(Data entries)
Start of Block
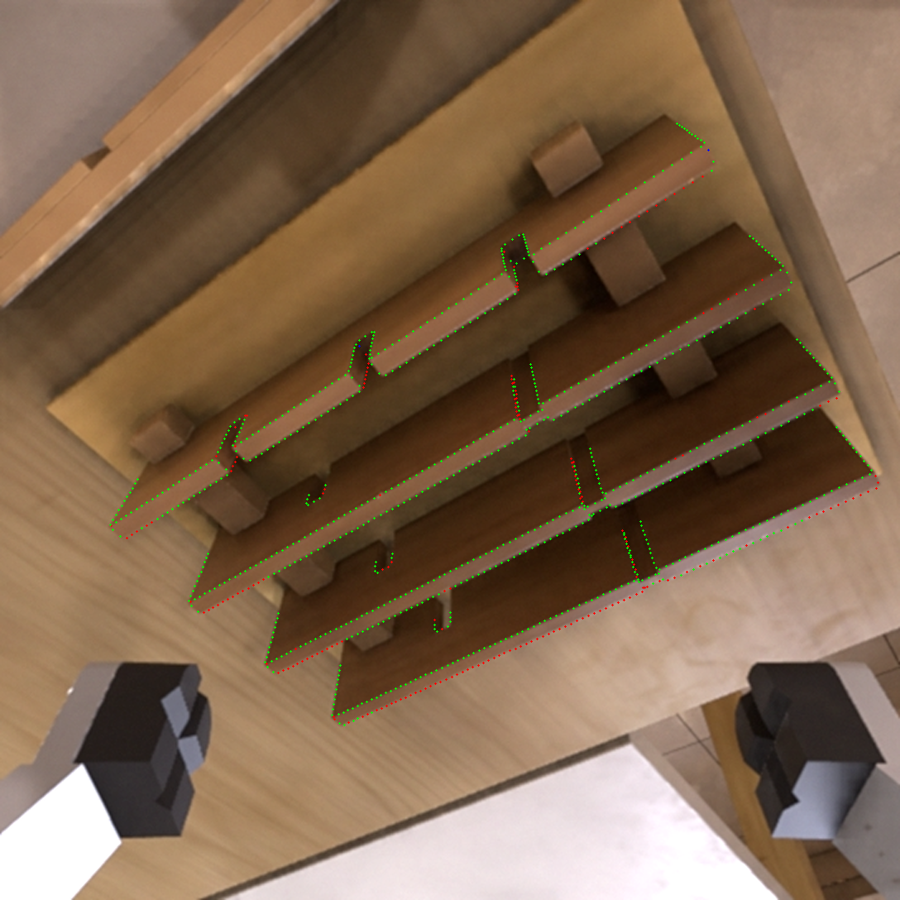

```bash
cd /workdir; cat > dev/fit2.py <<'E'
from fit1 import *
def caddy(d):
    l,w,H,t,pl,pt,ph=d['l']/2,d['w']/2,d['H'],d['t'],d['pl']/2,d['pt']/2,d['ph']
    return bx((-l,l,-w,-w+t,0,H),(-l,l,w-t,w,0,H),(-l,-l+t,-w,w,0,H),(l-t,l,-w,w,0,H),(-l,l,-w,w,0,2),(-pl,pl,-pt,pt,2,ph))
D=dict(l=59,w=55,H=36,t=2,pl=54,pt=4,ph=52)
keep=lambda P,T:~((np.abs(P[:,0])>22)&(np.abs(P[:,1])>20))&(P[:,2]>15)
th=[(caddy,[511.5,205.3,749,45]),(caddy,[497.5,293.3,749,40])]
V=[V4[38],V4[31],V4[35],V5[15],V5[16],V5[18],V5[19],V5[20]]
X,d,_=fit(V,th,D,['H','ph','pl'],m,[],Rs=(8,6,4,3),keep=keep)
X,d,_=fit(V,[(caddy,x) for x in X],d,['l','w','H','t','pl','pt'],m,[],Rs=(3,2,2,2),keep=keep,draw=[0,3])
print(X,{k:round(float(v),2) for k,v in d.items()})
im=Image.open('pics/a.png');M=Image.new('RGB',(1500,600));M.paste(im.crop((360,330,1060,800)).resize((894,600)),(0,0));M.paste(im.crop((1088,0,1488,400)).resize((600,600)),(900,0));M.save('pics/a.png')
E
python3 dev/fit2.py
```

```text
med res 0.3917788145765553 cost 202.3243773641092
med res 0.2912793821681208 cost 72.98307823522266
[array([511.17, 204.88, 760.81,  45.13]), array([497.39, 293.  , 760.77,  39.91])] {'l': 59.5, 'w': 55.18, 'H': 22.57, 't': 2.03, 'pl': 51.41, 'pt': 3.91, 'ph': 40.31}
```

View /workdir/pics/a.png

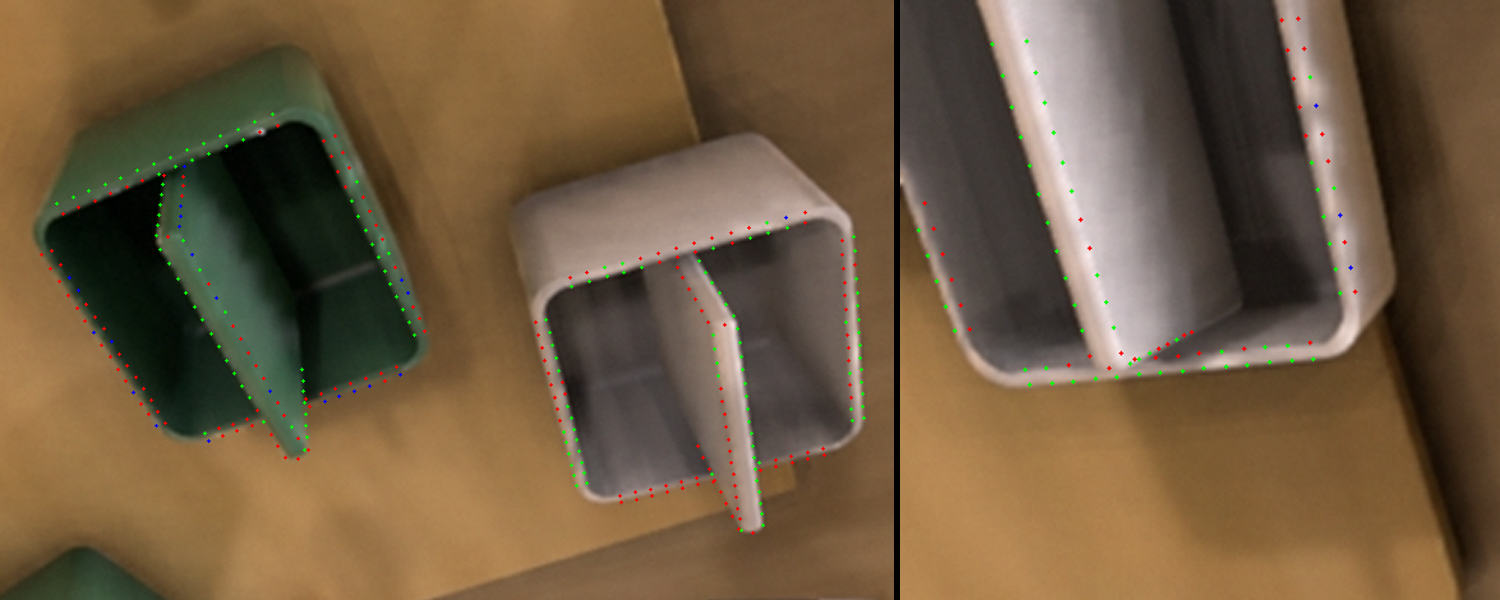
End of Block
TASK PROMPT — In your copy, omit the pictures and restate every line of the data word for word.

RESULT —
```bash
cd /workdir; cat > dev/fit2.py <<'E'
from fit1 import *
def caddy(d):
    l,w,H,t,pl,pt,ph=d['l']/2,d['w']/2,d['H'],d['t'],d['pl']/2,d['pt']/2,d['ph']
    return bx((-l,l,-w,-w+t,0,H),(-l,l,w-t,w,0,H),(-l,-l+t,-w,w,0,H),(l-t,l,-w,w,0,H),(-l,l,-w,w,0,2),(-pl,pl,-pt,pt,2,ph))
D=dict(l=59,w=55,H=36,t=2,pl=54,pt=4,ph=52)
keep=lambda P,T:~((np.abs(P[:,0])>22)&(np.abs(P[:,1])>20))&(P[:,2]>15)
th=[(caddy,[511.5,205.3,749,45]),(caddy,[497.5,293.3,749,40])]
V=[V4[38],V4[31],V4[35],V5[15],V5[16],V5[18],V5[19],V5[20]]
X,d,_=fit(V,th,D,['H','ph','pl'],m,[],Rs=(8,6,4,3),keep=keep)
X,d,_=fit(V,[(caddy,x) for x in X],d,['l','w','H','t','pl','pt'],m,[],Rs=(3,2,2,2),keep=keep,draw=[0,3])
print(X,{k:round(float(v),2) for k,v in d.items()})
im=Image.open('pics/a.png');M=Image.new('RGB',(1500,600));M.paste(im.crop((360,330,1060,800)).resize((894,600)),(0,0));M.paste(im.crop((1088,0,1488,400)).resize((600,600)),(900,0));M.save('pics/a.png')
E
python3 dev/fit2.py
```

```text
med res 0.3917788145765553 cost 202.3243773641092
med res 0.2912793821681208 cost 72.98307823522266
[array([511.17, 204.88, 760.81,  45.13]), array([497.39, 293.  , 760.77,  39.91])] {'l': 59.5, 'w': 55.18, 'H': 22.57, 't': 2.03, 'pl': 51.41, 'pt': 3.91, 'ph': 40.31}
```

View /workdir/pics/a.png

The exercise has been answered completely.